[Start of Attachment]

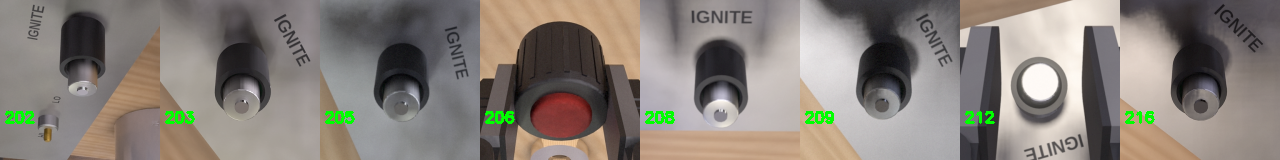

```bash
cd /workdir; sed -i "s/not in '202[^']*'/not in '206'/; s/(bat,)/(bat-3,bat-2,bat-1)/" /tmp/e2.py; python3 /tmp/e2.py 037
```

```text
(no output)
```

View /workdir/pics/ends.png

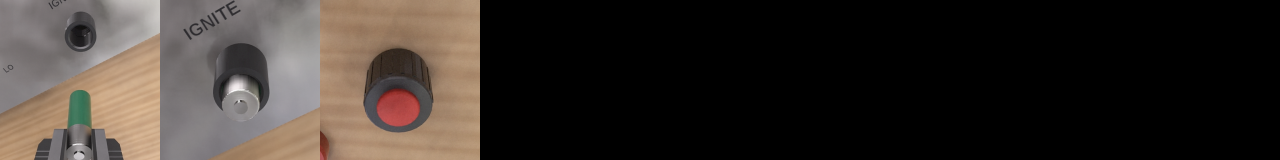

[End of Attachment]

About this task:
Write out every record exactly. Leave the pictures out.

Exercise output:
```bash
cd /workdir; sed -i "s/not in '202[^']*'/not in '206'/; s/(bat,)/(bat-3,bat-2,bat-1)/" /tmp/e2.py; python3 /tmp/e2.py 037
```

```text
(no output)
```

View /workdir/pics/ends.png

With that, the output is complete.